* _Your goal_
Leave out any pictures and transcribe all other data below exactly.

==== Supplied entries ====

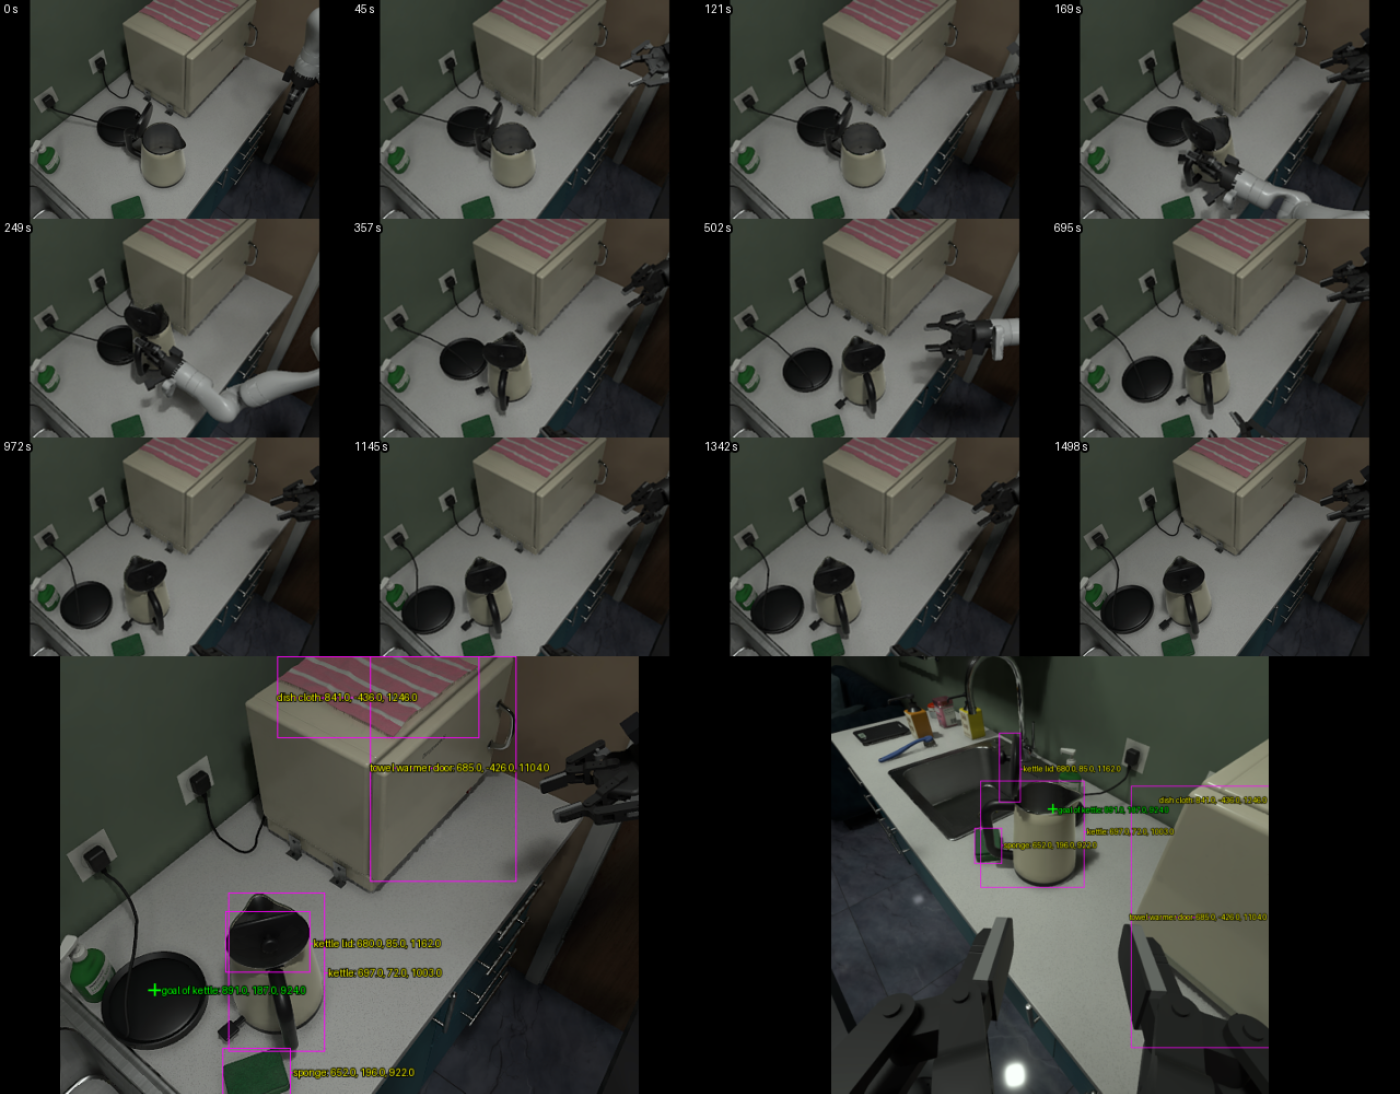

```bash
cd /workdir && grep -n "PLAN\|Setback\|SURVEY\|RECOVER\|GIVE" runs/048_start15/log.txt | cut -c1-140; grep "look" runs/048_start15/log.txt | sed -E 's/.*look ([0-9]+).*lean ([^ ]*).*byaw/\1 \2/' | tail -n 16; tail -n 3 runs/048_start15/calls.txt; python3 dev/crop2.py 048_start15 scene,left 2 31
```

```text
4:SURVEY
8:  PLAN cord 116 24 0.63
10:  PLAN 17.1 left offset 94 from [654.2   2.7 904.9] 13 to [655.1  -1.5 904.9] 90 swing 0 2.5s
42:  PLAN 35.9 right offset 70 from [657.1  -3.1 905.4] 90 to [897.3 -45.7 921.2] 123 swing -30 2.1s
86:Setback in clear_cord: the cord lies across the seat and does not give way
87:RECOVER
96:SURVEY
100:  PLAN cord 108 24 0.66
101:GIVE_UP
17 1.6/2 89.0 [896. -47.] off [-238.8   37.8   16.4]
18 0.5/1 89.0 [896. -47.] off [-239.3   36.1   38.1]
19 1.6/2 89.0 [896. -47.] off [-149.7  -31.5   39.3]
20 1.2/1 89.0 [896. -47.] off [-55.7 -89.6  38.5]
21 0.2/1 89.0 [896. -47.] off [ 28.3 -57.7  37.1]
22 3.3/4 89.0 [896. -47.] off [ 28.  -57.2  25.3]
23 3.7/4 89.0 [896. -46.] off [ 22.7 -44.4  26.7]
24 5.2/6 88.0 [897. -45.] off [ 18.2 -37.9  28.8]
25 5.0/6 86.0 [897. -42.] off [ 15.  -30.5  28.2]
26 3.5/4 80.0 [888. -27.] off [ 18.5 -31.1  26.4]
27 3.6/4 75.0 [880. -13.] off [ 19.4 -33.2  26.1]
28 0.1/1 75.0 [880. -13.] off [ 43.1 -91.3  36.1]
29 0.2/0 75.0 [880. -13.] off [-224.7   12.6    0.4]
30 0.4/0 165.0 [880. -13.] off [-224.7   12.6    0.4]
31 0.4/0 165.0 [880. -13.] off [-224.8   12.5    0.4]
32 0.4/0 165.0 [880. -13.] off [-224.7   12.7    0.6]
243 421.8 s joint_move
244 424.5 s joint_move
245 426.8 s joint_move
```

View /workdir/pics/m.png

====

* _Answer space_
```bash
cd /workdir && grep -n "PLAN\|Setback\|SURVEY\|RECOVER\|GIVE" runs/048_start15/log.txt | cut -c1-140; grep "look" runs/048_start15/log.txt | sed -E 's/.*look ([0-9]+).*lean ([^ ]*).*byaw/\1 \2/' | tail -n 16; tail -n 3 runs/048_start15/calls.txt; python3 dev/crop2.py 048_start15 scene,left 2 31
```

```text
4:SURVEY
8:  PLAN cord 116 24 0.63
10:  PLAN 17.1 left offset 94 from [654.2   2.7 904.9] 13 to [655.1  -1.5 904.9] 90 swing 0 2.5s
42:  PLAN 35.9 right offset 70 from [657.1  -3.1 905.4] 90 to [897.3 -45.7 921.2] 123 swing -30 2.1s
86:Setback in clear_cord: the cord lies across the seat and does not give way
87:RECOVER
96:SURVEY
100:  PLAN cord 108 24 0.66
101:GIVE_UP
17 1.6/2 89.0 [896. -47.] off [-238.8   37.8   16.4]
18 0.5/1 89.0 [896. -47.] off [-239.3   36.1   38.1]
19 1.6/2 89.0 [896. -47.] off [-149.7  -31.5   39.3]
20 1.2/1 89.0 [896. -47.] off [-55.7 -89.6  38.5]
21 0.2/1 89.0 [896. -47.] off [ 28.3 -57.7  37.1]
22 3.3/4 89.0 [896. -47.] off [ 28.  -57.2  25.3]
23 3.7/4 89.0 [896. -46.] off [ 22.7 -44.4  26.7]
24 5.2/6 88.0 [897. -45.] off [ 18.2 -37.9  28.8]
25 5.0/6 86.0 [897. -42.] off [ 15.  -30.5  28.2]
26 3.5/4 80.0 [888. -27.] off [ 18.5 -31.1  26.4]
27 3.6/4 75.0 [880. -13.] off [ 19.4 -33.2  26.1]
28 0.1/1 75.0 [880. -13.] off [ 43.1 -91.3  36.1]
29 0.2/0 75.0 [880. -13.] off [-224.7   12.6    0.4]
30 0.4/0 165.0 [880. -13.] off [-224.7   12.6    0.4]
31 0.4/0 165.0 [880. -13.] off [-224.8   12.5    0.4]
32 0.4/0 165.0 [880. -13.] off [-224.7   12.7    0.6]
243 421.8 s joint_move
244 424.5 s joint_move
245 426.8 s joint_move
```

View /workdir/pics/m.png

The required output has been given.